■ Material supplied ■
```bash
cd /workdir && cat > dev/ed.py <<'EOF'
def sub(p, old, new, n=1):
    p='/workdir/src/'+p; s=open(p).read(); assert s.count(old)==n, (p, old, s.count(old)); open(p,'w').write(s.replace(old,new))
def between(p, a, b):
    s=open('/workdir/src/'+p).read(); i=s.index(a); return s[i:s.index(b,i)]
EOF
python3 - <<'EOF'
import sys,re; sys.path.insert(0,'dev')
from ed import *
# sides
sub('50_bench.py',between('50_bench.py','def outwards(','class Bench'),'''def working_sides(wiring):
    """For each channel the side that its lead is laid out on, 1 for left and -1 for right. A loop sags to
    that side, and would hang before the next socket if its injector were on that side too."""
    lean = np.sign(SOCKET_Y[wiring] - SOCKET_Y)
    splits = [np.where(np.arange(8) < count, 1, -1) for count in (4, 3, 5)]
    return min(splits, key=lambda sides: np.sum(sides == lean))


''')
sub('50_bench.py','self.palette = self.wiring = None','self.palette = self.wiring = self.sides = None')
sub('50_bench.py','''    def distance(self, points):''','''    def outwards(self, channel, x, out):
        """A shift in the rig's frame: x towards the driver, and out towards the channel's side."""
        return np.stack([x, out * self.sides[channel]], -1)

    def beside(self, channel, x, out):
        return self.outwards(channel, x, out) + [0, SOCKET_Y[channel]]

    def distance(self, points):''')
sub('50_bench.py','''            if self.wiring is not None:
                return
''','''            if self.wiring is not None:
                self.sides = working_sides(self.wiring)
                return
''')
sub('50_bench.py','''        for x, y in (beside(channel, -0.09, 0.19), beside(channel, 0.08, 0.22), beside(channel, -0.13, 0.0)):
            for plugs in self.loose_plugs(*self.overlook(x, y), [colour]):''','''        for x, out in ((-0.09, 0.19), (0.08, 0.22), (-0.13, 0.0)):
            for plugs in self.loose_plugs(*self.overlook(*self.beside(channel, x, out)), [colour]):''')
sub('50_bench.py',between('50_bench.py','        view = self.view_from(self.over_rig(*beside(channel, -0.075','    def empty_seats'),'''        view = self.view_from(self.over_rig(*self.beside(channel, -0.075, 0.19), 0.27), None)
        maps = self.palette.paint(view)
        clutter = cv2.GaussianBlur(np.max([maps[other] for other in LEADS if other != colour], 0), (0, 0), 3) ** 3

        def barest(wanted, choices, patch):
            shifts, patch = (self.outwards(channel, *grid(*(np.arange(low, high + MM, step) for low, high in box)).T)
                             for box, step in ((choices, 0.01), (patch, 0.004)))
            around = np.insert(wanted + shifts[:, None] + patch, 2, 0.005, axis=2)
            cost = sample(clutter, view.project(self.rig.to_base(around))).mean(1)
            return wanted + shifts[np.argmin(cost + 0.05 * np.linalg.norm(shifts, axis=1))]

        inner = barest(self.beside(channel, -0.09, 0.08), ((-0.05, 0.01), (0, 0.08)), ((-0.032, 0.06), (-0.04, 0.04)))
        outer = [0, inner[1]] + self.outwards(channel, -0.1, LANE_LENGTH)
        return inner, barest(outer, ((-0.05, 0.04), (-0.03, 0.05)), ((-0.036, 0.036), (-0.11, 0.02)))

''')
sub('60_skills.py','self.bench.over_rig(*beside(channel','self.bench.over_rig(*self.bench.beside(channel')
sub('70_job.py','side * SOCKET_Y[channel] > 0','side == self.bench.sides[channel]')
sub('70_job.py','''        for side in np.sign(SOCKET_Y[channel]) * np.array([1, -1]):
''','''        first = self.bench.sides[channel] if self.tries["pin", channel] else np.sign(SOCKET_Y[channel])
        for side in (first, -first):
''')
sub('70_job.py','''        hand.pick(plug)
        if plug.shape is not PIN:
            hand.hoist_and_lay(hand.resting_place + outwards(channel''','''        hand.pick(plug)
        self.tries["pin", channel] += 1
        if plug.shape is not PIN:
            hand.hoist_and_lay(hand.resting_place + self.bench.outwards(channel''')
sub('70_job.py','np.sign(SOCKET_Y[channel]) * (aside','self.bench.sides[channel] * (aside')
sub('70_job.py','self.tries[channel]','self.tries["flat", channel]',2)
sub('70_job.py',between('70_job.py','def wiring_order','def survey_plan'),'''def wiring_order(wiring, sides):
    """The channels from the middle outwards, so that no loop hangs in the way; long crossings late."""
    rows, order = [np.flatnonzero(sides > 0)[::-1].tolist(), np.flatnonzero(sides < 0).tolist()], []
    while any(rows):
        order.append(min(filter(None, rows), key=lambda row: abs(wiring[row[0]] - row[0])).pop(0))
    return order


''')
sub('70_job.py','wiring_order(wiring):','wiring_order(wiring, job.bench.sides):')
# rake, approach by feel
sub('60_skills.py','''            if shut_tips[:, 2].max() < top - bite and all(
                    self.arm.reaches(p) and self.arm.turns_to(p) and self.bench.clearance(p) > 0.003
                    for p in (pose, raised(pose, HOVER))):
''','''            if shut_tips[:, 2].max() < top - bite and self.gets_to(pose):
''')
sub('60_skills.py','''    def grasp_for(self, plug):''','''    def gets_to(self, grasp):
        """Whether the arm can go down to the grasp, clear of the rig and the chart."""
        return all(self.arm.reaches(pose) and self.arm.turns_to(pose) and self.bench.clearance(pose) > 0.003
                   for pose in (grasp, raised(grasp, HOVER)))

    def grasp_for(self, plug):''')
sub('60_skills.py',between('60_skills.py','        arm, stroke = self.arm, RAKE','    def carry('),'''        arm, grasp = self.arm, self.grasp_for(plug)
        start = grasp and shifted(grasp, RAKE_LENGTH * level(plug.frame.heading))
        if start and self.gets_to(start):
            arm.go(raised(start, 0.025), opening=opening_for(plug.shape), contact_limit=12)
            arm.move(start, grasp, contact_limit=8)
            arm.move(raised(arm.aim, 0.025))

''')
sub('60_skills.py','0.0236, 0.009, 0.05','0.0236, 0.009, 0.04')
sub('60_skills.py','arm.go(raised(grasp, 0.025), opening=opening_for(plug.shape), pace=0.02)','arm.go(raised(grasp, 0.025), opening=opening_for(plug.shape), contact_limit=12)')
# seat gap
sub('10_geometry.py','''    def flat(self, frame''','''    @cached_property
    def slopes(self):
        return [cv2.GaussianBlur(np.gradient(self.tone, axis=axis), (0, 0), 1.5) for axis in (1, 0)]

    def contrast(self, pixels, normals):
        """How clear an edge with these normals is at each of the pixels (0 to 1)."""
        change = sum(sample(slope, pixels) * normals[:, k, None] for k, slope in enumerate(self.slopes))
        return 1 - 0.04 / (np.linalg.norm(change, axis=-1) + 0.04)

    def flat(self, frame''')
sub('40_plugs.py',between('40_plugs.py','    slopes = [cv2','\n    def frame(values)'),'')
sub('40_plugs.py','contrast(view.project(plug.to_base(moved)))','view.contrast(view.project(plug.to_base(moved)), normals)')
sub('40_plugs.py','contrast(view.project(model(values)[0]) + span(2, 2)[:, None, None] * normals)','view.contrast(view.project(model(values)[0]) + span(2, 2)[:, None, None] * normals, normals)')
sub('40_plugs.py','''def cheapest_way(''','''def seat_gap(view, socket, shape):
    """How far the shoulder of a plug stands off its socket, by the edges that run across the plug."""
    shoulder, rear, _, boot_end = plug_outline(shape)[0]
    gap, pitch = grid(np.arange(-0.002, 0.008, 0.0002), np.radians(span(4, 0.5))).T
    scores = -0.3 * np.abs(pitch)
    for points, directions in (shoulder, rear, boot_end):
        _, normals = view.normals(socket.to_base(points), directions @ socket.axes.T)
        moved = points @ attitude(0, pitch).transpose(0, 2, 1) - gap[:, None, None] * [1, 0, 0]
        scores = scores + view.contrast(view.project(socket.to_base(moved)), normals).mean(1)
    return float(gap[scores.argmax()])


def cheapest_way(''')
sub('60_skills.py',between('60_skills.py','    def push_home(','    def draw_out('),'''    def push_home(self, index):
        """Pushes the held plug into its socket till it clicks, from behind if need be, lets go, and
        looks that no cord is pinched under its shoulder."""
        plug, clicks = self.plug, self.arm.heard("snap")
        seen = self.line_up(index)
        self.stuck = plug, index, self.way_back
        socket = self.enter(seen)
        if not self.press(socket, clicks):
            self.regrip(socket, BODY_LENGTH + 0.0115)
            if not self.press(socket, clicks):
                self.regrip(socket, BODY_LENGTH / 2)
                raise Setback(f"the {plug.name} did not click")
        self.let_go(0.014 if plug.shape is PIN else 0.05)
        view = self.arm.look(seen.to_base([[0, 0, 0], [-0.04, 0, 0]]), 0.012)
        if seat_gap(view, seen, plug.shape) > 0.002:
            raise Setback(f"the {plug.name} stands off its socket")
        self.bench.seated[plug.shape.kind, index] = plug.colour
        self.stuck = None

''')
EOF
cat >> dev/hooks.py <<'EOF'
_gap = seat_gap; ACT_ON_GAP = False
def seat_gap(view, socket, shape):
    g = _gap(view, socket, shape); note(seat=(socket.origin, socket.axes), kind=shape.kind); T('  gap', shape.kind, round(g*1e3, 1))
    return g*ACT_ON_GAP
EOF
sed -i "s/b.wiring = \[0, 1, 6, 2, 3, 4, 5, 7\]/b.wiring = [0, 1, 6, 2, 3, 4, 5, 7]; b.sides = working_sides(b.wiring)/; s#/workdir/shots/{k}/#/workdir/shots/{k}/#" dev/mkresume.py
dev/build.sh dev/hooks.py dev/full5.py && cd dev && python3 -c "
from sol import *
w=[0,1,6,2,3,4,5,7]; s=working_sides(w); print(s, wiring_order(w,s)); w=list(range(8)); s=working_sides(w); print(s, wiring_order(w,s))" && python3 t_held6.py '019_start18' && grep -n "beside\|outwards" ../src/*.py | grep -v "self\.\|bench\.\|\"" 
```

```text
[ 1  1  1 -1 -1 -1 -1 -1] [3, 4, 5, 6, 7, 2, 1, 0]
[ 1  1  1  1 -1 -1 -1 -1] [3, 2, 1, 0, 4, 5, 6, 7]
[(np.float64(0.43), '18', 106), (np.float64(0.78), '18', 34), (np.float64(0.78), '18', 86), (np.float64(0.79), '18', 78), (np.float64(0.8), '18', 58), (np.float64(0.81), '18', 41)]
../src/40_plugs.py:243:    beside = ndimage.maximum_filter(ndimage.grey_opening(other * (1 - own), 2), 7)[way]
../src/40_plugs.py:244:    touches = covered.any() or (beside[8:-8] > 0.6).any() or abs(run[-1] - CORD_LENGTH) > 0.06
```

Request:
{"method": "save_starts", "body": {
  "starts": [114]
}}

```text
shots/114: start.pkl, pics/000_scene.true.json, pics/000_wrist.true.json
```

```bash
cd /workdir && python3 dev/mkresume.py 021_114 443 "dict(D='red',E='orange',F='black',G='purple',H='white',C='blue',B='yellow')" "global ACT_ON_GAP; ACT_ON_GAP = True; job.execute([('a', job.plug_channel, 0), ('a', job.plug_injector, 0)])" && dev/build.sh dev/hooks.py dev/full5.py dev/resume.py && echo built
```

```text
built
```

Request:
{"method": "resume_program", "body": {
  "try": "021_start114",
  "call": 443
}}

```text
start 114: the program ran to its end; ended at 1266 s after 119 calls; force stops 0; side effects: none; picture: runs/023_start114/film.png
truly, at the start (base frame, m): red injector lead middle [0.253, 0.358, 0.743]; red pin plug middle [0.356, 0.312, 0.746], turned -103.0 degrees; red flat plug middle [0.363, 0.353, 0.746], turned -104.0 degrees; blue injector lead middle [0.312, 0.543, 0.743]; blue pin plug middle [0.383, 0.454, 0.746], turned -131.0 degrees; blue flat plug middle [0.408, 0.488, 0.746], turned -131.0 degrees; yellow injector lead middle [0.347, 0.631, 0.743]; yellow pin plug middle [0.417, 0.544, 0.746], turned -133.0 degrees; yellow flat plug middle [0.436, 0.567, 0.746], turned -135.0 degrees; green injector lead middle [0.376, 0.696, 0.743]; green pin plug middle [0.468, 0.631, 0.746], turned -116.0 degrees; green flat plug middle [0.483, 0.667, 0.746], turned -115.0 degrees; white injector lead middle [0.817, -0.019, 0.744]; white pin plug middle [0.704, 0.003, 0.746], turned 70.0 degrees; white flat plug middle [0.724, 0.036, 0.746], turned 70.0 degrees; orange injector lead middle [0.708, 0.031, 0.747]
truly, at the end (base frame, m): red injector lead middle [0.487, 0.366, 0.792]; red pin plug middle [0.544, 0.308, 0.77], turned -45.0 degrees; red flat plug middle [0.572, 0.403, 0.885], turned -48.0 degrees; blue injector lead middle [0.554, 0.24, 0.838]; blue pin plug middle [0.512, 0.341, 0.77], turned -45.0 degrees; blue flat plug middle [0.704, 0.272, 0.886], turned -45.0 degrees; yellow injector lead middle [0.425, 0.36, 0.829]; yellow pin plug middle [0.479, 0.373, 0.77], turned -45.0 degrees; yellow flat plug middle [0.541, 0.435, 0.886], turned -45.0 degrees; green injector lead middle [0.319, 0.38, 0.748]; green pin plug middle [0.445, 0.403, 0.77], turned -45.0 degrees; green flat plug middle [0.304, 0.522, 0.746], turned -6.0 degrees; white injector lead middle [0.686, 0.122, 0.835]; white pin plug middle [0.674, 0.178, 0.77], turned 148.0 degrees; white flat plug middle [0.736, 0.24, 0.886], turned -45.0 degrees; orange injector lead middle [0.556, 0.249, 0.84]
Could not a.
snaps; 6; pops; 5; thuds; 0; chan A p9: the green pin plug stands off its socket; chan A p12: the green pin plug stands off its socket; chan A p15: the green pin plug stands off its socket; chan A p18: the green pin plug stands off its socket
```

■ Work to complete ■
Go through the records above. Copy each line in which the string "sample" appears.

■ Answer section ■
            cost = sample(clutter, view.project(self.rig.to_base(around))).mean(1)
        change = sum(sample(slope, pixels) * normals[:, k, None] for k, slope in enumerate(self.slopes))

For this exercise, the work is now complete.